Everyone knows you’re supposed to wear sunscreen with SPF in it to prevent sunburn, skin cancer and other damage like dark spots and wrinkles. However, it feels like every time you turn around there are new rules and regulations regarding what constitutes a safe sunscreen and what you really need to have. What should you buy, and when should you reapply, to know that you’re getting the best protection possible?
The FDA makes changes to these types of regulations all the time, but in spring 2012, they made some changes that are affecting your choices at the drugstore this summer.
Here’s what you need to know this year to stay safe under the sun.
“Sweatproof” no more
One of the changes the FDA made to sunscreen products has to do with the language used on the labels. The days of slathering on “sunblock” that is “waterproof” and “sweatproof” are over, since the FDA decided these terms are not scientifically proven and may lead to a false understanding of what the product can do to protect you from the sun.
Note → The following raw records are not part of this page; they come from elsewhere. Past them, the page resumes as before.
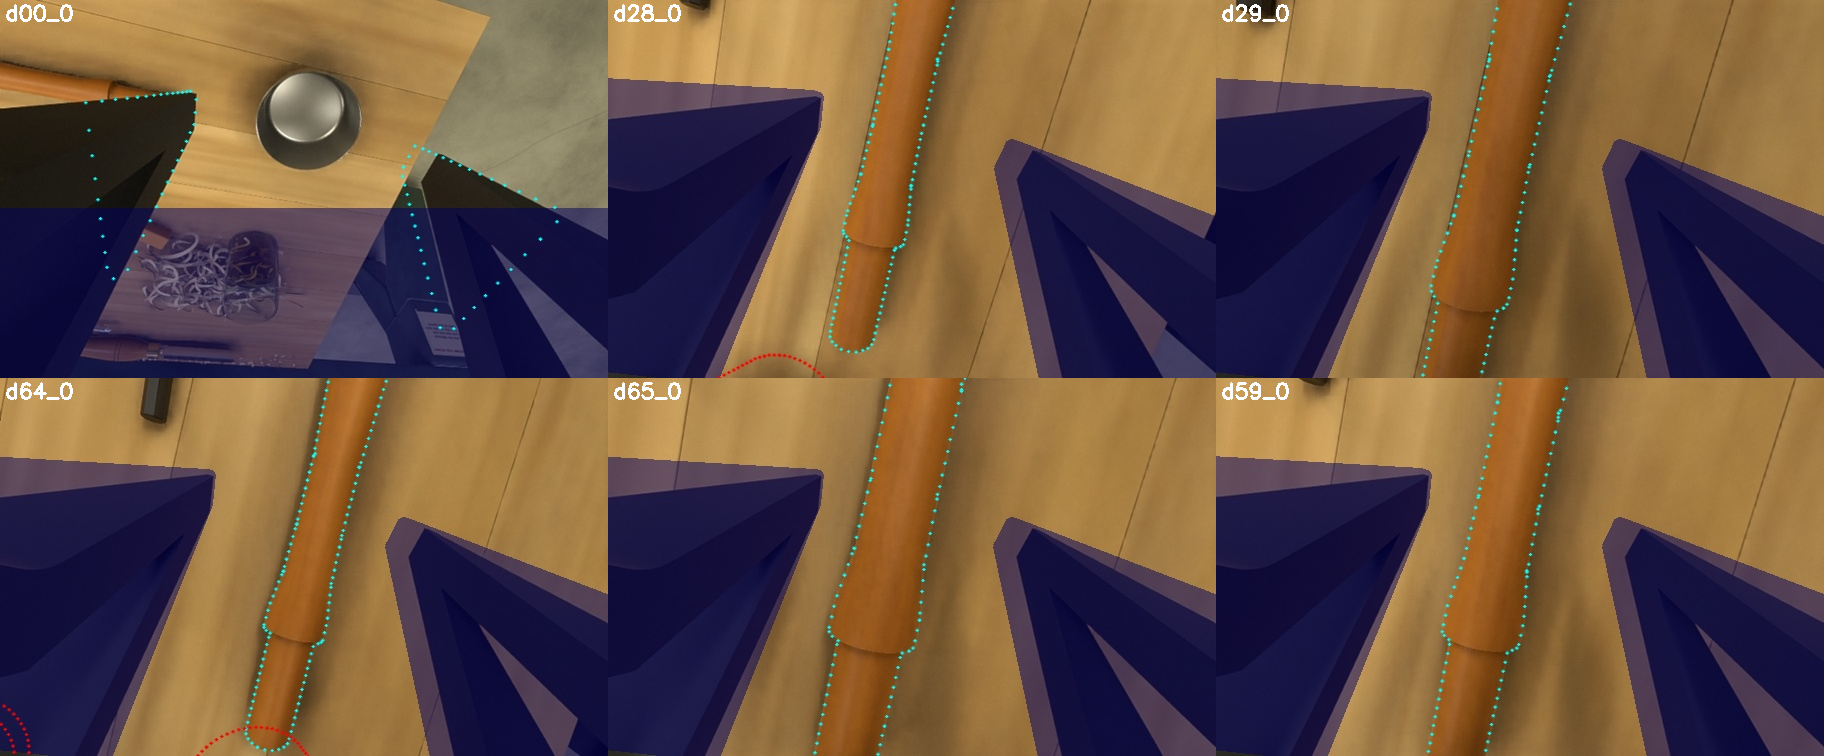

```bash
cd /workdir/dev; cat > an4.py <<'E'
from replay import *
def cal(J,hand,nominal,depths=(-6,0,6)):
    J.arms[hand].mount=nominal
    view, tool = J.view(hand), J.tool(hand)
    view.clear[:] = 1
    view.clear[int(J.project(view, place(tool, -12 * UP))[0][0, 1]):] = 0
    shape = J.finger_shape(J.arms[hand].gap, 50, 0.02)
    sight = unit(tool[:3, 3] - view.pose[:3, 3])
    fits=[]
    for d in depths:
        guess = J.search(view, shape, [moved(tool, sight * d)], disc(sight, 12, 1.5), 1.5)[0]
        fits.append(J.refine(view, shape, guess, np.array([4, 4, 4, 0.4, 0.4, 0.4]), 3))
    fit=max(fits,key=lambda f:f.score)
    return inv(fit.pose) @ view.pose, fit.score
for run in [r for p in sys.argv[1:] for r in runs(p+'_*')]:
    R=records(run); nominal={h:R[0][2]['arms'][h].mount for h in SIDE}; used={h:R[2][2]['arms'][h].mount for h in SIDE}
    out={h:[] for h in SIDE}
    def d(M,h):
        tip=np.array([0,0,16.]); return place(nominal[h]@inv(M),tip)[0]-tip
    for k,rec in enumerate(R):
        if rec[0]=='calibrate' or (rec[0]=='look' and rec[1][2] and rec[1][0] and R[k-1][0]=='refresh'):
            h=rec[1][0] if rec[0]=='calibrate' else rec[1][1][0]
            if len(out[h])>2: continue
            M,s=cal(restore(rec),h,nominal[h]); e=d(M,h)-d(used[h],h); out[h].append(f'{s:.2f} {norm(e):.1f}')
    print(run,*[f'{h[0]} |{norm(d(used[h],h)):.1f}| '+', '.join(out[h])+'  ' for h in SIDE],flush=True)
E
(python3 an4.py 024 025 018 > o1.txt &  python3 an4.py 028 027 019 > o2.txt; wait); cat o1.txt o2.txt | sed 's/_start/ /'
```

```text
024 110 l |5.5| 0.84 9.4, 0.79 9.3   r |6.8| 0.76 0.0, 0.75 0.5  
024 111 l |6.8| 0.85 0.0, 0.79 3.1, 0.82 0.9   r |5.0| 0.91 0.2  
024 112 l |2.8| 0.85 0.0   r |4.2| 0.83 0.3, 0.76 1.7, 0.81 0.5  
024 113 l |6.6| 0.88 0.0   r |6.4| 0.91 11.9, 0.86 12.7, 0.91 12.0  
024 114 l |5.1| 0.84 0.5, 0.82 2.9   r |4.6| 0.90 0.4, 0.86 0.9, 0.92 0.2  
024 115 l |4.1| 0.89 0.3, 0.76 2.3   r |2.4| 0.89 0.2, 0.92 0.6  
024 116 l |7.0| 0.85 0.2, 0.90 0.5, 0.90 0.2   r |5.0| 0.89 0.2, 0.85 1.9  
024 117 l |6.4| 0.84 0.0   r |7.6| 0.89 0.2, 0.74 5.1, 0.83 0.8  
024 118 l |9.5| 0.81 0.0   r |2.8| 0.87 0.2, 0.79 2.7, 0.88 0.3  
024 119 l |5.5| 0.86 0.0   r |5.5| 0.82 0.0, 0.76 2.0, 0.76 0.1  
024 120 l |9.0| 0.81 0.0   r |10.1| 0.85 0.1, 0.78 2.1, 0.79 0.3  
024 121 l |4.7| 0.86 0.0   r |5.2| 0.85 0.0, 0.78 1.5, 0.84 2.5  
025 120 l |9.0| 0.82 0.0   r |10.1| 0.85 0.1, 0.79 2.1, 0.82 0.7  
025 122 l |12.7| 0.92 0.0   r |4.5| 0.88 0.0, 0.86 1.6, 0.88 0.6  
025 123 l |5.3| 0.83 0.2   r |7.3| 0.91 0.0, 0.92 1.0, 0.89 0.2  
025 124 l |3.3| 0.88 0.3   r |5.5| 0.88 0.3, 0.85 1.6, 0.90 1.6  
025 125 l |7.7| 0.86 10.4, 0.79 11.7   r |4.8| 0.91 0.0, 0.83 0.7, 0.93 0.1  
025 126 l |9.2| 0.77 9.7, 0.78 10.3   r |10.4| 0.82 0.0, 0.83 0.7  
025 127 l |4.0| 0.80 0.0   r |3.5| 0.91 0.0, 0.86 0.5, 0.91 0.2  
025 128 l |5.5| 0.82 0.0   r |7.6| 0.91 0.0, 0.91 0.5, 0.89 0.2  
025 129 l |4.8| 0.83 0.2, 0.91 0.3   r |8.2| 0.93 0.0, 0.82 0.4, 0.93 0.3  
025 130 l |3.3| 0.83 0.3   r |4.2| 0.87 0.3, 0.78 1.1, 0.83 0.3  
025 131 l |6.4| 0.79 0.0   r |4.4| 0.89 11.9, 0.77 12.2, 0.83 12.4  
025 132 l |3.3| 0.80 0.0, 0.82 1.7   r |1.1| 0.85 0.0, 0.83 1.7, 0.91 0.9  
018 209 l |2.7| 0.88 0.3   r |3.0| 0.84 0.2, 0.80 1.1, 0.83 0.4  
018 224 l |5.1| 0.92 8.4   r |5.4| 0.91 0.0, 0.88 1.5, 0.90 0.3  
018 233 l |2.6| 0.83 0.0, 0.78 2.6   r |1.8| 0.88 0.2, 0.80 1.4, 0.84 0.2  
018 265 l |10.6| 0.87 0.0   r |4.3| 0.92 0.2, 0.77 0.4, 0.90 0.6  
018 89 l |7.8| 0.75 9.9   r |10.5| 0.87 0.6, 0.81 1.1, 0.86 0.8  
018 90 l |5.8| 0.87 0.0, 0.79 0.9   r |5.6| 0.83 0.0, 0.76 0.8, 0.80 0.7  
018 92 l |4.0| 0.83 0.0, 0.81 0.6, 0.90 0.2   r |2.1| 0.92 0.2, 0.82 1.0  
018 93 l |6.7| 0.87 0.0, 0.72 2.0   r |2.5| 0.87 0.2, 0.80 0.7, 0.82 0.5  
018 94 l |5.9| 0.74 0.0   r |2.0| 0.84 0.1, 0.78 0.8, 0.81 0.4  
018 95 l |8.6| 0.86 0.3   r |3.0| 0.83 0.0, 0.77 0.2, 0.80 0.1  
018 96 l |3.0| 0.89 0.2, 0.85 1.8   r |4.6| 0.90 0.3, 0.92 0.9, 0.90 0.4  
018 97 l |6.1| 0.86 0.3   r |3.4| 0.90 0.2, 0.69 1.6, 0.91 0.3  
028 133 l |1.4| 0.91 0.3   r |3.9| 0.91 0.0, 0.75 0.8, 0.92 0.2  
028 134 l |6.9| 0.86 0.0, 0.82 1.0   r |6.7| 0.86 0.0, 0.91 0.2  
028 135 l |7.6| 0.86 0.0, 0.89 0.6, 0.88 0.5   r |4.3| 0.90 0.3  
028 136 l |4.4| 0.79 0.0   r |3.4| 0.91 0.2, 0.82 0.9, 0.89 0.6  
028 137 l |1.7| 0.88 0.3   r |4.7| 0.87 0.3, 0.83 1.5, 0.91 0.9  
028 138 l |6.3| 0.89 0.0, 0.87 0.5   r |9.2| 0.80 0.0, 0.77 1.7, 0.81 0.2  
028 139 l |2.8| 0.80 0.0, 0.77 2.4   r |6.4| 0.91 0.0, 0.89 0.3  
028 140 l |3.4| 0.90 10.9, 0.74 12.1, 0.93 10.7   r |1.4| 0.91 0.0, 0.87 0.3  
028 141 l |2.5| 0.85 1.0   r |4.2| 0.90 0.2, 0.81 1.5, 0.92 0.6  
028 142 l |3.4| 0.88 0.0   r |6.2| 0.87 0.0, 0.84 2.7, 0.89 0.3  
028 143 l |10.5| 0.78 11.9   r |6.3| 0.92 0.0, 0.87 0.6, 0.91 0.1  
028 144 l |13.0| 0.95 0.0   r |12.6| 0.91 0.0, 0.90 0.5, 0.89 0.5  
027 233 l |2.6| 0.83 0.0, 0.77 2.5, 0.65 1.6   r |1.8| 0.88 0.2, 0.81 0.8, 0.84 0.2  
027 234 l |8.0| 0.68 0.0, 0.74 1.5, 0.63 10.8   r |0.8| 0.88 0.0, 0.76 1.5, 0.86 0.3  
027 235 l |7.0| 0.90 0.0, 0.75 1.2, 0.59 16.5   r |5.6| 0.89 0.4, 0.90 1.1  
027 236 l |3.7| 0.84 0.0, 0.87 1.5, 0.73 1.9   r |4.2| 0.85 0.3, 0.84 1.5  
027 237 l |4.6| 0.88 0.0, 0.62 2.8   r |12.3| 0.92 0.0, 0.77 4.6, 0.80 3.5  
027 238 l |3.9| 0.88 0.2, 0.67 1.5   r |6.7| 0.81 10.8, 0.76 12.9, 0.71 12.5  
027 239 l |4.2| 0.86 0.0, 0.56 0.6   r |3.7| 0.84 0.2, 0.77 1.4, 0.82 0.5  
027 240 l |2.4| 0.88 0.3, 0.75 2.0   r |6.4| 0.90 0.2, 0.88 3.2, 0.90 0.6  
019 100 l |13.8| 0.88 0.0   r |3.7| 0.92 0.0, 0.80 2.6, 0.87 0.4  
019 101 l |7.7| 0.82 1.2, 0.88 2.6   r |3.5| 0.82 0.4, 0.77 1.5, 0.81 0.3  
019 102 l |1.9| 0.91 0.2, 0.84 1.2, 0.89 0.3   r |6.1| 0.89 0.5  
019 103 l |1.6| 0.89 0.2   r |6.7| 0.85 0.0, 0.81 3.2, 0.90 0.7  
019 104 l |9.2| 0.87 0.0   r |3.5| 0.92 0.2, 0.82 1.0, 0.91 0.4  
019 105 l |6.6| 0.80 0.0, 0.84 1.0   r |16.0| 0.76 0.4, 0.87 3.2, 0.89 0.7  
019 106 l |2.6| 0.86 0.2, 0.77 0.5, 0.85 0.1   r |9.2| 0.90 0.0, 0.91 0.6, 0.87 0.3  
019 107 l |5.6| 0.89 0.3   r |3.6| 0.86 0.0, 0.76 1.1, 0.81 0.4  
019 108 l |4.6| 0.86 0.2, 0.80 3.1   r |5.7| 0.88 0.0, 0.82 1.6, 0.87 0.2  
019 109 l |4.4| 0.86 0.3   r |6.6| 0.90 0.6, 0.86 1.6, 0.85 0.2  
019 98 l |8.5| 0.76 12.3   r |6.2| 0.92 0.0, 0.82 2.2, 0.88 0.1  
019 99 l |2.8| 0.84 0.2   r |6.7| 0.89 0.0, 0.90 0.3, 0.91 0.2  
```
Calling protective creams “sunblock” is misleading because no product can block 100 percent of UVA or UVB rays, so “sunscreen” is more accurate. And, although Banana Boat or Coppertone may create products that can withstand a certain amount of sweating or swimming and still offer protection, it’s false to say they are “sweatproof” or “waterproof,” because they will, eventually, wash off.
Instead of looking for these keywords this summer, instead check for a listing of how long the product will last through sweat and water. They now say they will last between 40 and 80 minutes, so you know when to reapply.
Protecting against a truly “broad” spectrum of damage
Before the FDA’s new regulations, sunscreens could claim they offered “broad spectrum” protection from UVA and UVB rays, so long as they prevented sunburn. However, the FDA decided that a distinction between these rays was important for the health of the consumer.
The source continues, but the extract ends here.